The group of NCAA players played for the temporary team “Boricuas NCAA,” which featured three other Atlantic Coast Conference players playing alongside Casiano and Plummer — a setter from Wake Forest, a former libero from Notre Dame and an outside hitter from Pittsburg.

Most Boricuas players knew each other strictly from collegiate competition, but they were able to bond throughout the week of camp leading up to their exhibition matchup in Gurabo against an all-star selection of players from Liga de Voleibol Superior Femenino of the Puerto Rico Women’s Professional Volleyball League. Casiano said, now that she’s familiar with players on other ACC teams, there would be a “friendly rivalry” within the ACC.
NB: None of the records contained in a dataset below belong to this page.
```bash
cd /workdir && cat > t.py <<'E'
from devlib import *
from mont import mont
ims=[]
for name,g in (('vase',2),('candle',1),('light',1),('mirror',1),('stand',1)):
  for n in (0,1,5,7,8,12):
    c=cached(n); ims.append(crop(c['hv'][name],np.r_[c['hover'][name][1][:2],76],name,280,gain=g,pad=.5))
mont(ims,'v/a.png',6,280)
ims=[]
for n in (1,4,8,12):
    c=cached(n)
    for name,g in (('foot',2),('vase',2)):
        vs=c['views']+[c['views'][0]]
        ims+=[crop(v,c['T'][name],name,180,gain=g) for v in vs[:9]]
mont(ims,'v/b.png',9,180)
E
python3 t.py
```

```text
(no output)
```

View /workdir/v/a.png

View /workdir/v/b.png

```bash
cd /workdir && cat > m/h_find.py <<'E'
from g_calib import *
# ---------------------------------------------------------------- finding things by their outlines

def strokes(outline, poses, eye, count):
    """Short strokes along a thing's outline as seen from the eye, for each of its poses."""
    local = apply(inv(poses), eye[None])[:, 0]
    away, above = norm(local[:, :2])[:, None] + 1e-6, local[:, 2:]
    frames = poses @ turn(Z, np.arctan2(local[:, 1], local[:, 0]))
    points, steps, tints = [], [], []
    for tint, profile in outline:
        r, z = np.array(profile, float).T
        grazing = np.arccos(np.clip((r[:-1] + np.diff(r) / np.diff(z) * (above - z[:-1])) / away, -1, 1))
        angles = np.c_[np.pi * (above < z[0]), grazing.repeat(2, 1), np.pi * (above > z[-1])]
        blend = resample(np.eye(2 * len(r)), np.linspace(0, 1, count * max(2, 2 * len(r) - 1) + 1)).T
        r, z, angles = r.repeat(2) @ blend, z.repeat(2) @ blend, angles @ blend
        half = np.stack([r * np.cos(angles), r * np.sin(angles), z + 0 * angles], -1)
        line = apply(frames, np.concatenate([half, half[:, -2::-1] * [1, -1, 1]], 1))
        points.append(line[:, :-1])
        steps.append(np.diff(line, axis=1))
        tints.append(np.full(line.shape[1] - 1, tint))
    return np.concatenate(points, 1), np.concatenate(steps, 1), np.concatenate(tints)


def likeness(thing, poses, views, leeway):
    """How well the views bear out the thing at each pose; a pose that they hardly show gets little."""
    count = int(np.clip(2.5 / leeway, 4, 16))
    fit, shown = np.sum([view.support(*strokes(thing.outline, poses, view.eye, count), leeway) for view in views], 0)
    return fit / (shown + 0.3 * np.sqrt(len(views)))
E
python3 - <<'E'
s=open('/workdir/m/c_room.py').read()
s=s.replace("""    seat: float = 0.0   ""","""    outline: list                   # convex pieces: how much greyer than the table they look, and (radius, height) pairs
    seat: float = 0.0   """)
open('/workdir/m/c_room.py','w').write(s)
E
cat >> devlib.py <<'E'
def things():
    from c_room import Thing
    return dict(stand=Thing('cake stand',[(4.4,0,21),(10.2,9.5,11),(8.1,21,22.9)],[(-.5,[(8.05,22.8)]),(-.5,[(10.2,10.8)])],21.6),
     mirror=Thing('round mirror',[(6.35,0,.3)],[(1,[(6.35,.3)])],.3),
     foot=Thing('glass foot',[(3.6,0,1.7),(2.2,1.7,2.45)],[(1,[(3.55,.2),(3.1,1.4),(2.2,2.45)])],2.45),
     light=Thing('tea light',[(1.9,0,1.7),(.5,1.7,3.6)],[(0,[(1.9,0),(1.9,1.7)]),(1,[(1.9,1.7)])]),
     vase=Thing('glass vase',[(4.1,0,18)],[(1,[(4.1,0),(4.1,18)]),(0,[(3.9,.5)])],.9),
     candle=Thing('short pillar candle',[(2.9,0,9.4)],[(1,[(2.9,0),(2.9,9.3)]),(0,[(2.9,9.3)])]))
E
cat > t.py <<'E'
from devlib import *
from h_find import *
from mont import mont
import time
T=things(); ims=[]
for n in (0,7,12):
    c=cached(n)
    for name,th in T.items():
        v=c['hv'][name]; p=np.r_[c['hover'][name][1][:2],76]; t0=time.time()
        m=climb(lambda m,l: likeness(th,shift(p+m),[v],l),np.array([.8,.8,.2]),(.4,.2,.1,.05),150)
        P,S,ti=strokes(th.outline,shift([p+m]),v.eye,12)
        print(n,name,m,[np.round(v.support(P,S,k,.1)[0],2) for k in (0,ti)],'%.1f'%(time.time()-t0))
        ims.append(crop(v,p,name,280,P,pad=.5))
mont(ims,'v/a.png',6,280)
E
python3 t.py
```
Morales said Boricuas was nervous in the opening set against the All-Stars because the players were going up against professionals. There was also a crowd of one thousand fans in attendance, which was the first time since the pandemic began that most of the players on Boricuas played in front of a crowd.

Puerto Rico as a culture, we’re not that tall. Having two tall players in the middle is something we need.

Fernando Morales, head coach of Puerto Rico’s women’s national volleyball team

Plummer and Casiano both were active as middle blockers throughout the game, although they didn’t see much action off of sets because of Puerto Rico’s style of play. Boricuas narrowly lost the first two sets by a few points, but the team would ultimately fall to the Liga de Voleibol Superior Femenino in the third set.

“We could have won one set if it wasn’t for the slow start,” Morales said. “But I think we kept up with them all game long.”

Even though the camp was only one week, Casiano and Plummer sharpened their skills and adjusted to a quicker style of play at the development camp, preparing for the 2021 season at SU. Morales said that both Casiano and Plummer showed that they have enough skill to pursue a professional volleyball career or even play for the national team in Puerto Rico.

“I’ve already been invited back there to play with them in a tournament,” Casiano said. “I’ll definitely be back there playing against all kinds of countries.”